Las razones son variadas: problemas de salud, motivos personales, dificultades en el desplazamiento de la banda, un escenario "inseguro". Las incomparecencias en España han sido sonadas. La primera en Benicàssim en 2004, donde Morrissey era cabeza de cartel del FIB. Minutos antes de la actuación se anunció a los miles de asistentes que por problemas en el vuelo que le traía a España tuvo que dar media vuelta y regresar a Inglaterra. Volvió al festival dos años más tarde. En junio del pasado año, 24 horas antes de comparecer en las madrileñas Noches del Botánico, alegó una sinusitis aguda (un clásico en sus partes médicos) para no acudir a su compromiso en la capital, donde dejó colgadas a cientos de personas de la otra punta de España que ya habían pagado desplazamiento y hotel. La última fue el pasado marzo en plenas fallas valencianas. La organización le hospedó en un hotel del centro expuesto al ruido de las mascletás. "Tras viajar durante dos días por carretera, Morrissey llegó al hotel de Valencia a última hora del miércoles. Le fue imposible dormir o descansar durante toda la noche debido al ruido del festival, los ritmos 'techno' a todo volumen y los anuncios por megáfono", justificó su equipo a través de un mensaje en su página web.

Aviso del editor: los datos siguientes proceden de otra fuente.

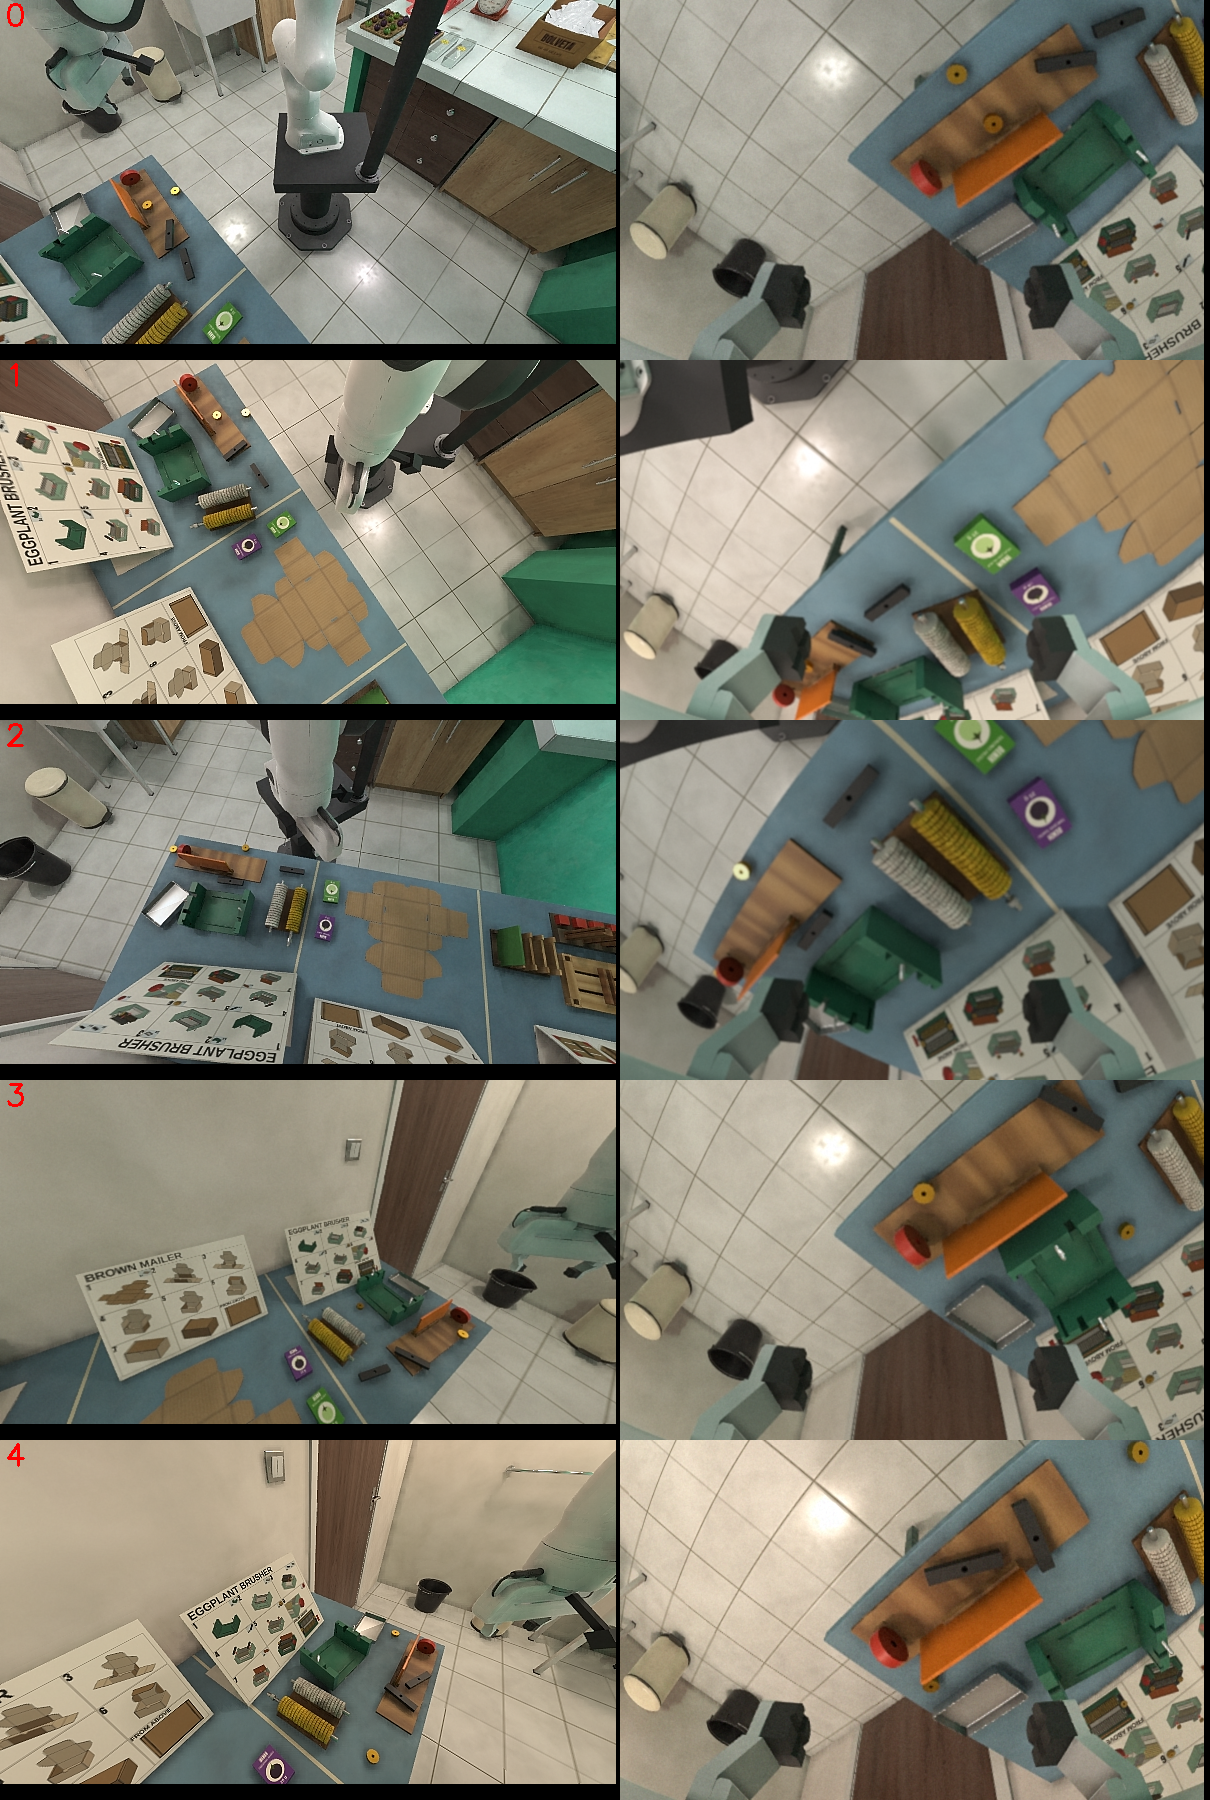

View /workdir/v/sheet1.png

En 2015 logramos verlo en Murcia, a pesar de que días antes había cancelado un concierto en Islandia por la presencia de carne en el recinto de la actuación. En aquel SOS 4.8 murciano nos temimos lo peor: un evento con una oferta gastronómica poblada de 'food trucks' de hamburguesas, carne asada y kebabs esparcía el olor a parrilla desde Molina de Segura hasta Cartagena. Era casi una provocación. Y sin embargo, actuó, pese a exigir en sus contratos que no se venda carne en el mismo lugar donde canta. Animalista hasta la médula —The Smiths se presentaron en aquel concierto de las muy taurinas fiestas de San Isidro tras publicar su álbum 'Meat is murder' ('Carne es asesinato')—, vegano y antitaurino, en su regreso al FIB en 2006 pidió que el conductor que le llevó al festival se cambiase los zapatos de cuero por otros "veganos".

Sus compañeros le odian cordialmente y él a sus coetáneos. Robert Smith, líder de The Cure, siente por Morrissey un indisimulado desprecio desde hace 40 años: "Si Morrissey dice que no coma carne, entonces comeré carne. Así es lo mucho que odio a Morrissey (...) Es tan depresivo, que si no se mata él pronto, probablemente yo lo haga". Respuesta: "Robert Smith es un llorón. The Cure son una nueva dimensión de la palabra 'mierda’". Los dos se desdijeron años más tarde.

A muchos nos ocurre con Morrissey como a aquel aficionado a los toros de La Maestranza que una tarde aciaga y de 'espantá' le gritó a Curro Romero: "¡Curro, la próxima vez va a venir a verte tu puta madre… y yo!".